We will touch some further areas of mathematics. Similarly to the modular arithmetic, we will do a quick recap of most of the essential stuff where necessary. However, there will typically not be enough time to go much deeper than this recap, and there might not be enough time to let the knowledge settle in. Hence, it will be beneficial to either have some previous knowledge of these topics or to be able to read up on them where necessary. This applies in particular to topics pertaining to abstract algebra:
- Group theory. See also https://en.wikipedia.org/wiki/Group_(mathematics)
- At FI MU, group theory is likely only thought in the elective MV008 course. On the other hand, this course covers group theory to much more depth than will be necessary for us.
- During the lectures, we will define what a group is, present some examples, and present basic definitions and theorems (mostly without proof) from group theory that are required for cryptography. So theoretically, no prior knowledge of groups is strictly necessary, though it is definitely advantageous.

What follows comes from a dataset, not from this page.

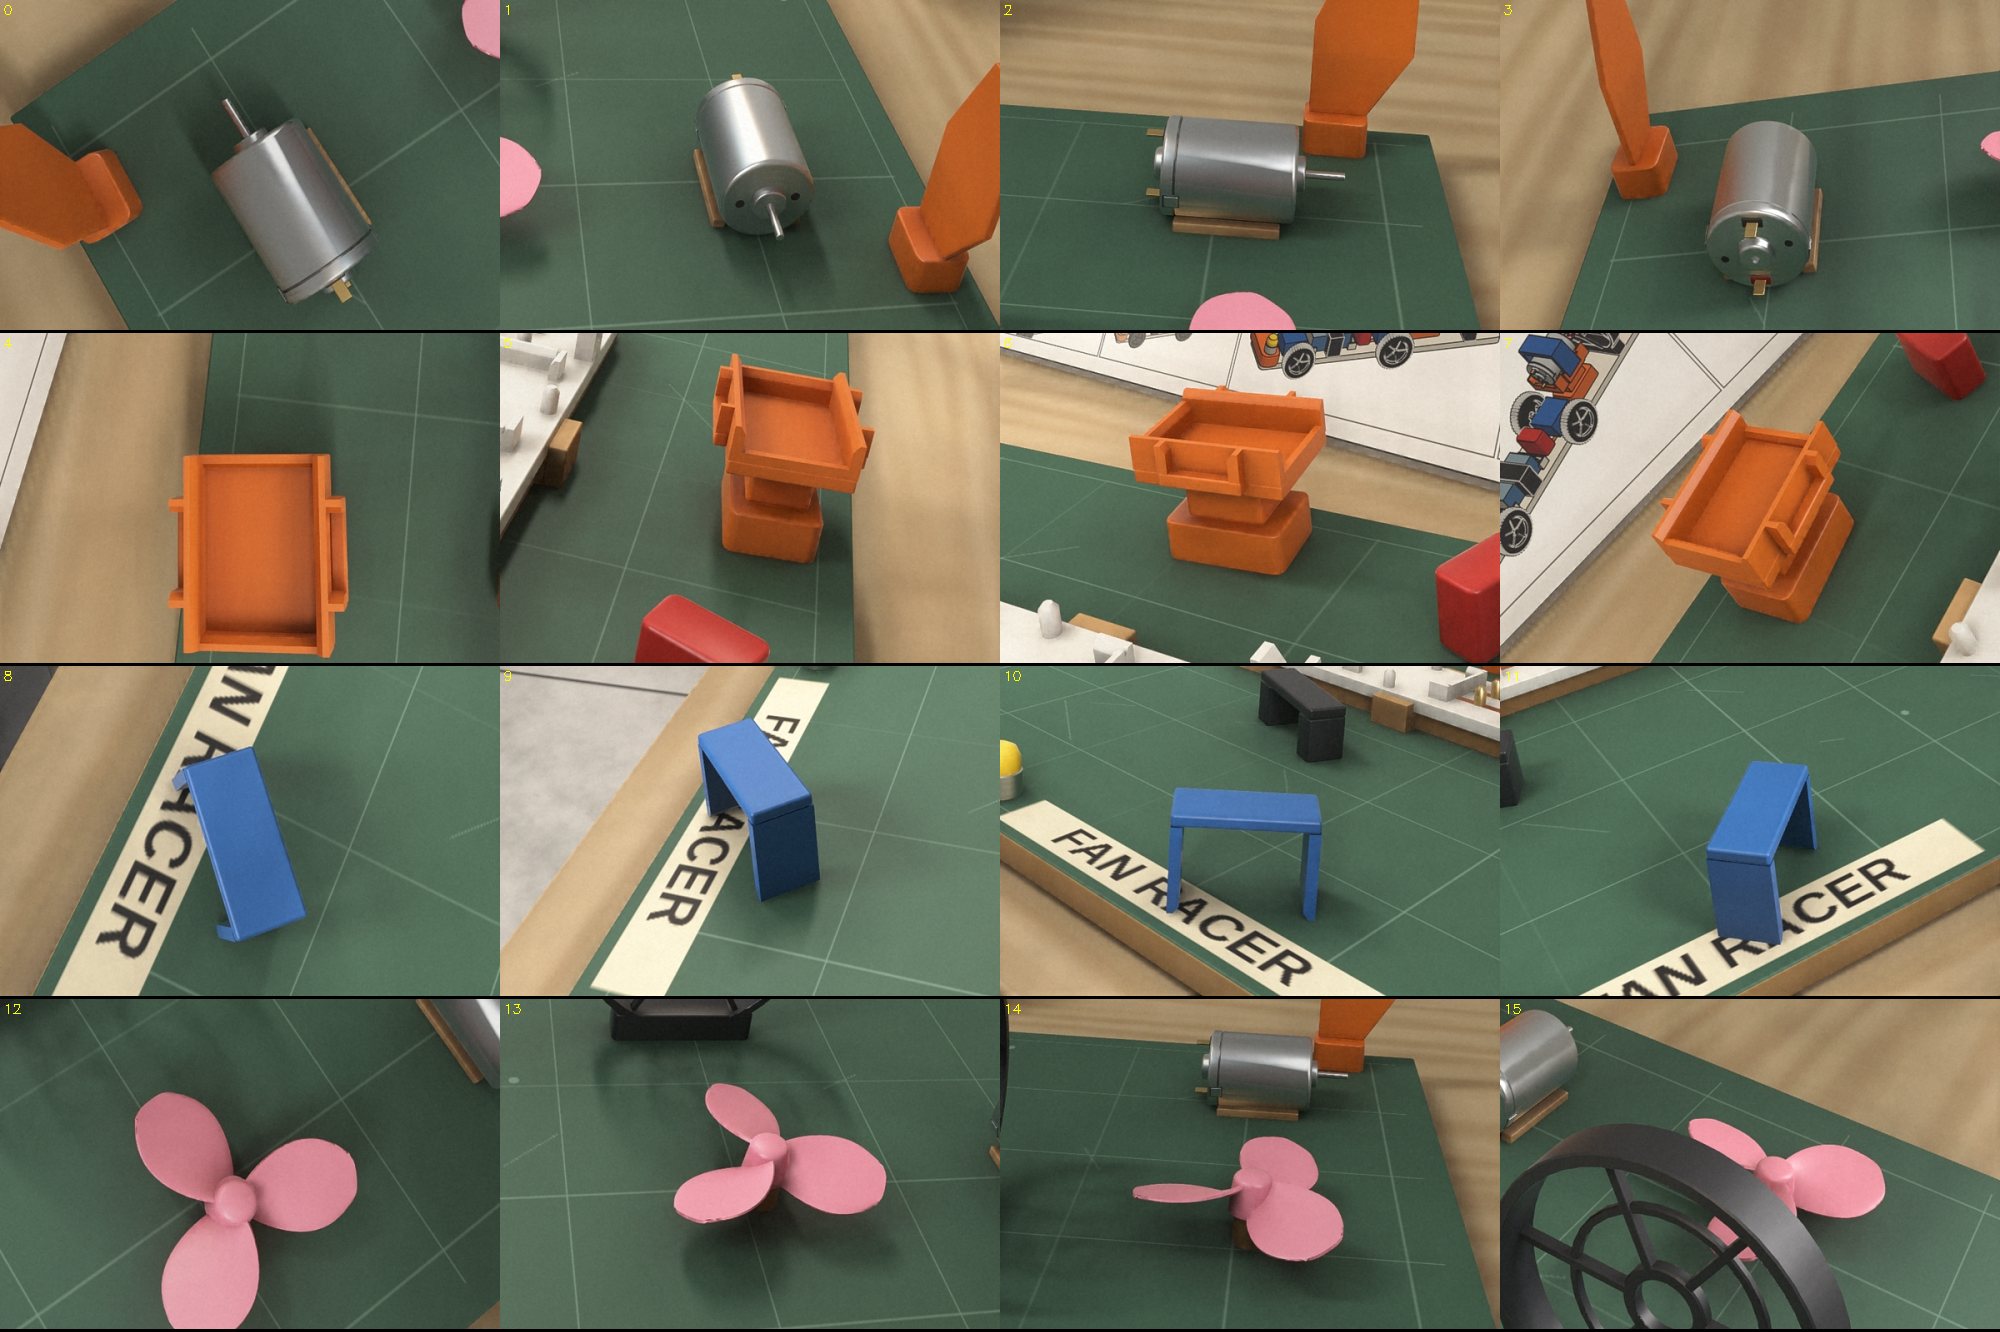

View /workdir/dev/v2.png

- We expect that for people who have not encountered the notion of a group, the main obstacle to overcome will be to absorb the idea of an abstract algebraic structure and get your head around the associated notation. This entails understanding that a group may represent various concrete structures (integers with addition, integers modulo a prime with multiplication, elliptic curves, etc.) and that it is advantageous to formulate many cryptographic algorithms in terms of abstract groups: by instantiating these with concrete structures, we get different concrete algorithms.
- If you have not encountered this type of abstract algebra before, we highly recommend additional reading to get better grasp of the topic. Wikipedia (see above) is a good start. For further resources, see, e.g., here.
- We will also work with the notion of a field. We will introduce the notion of a Galois field, for which we will need to know something about polynomials and their division.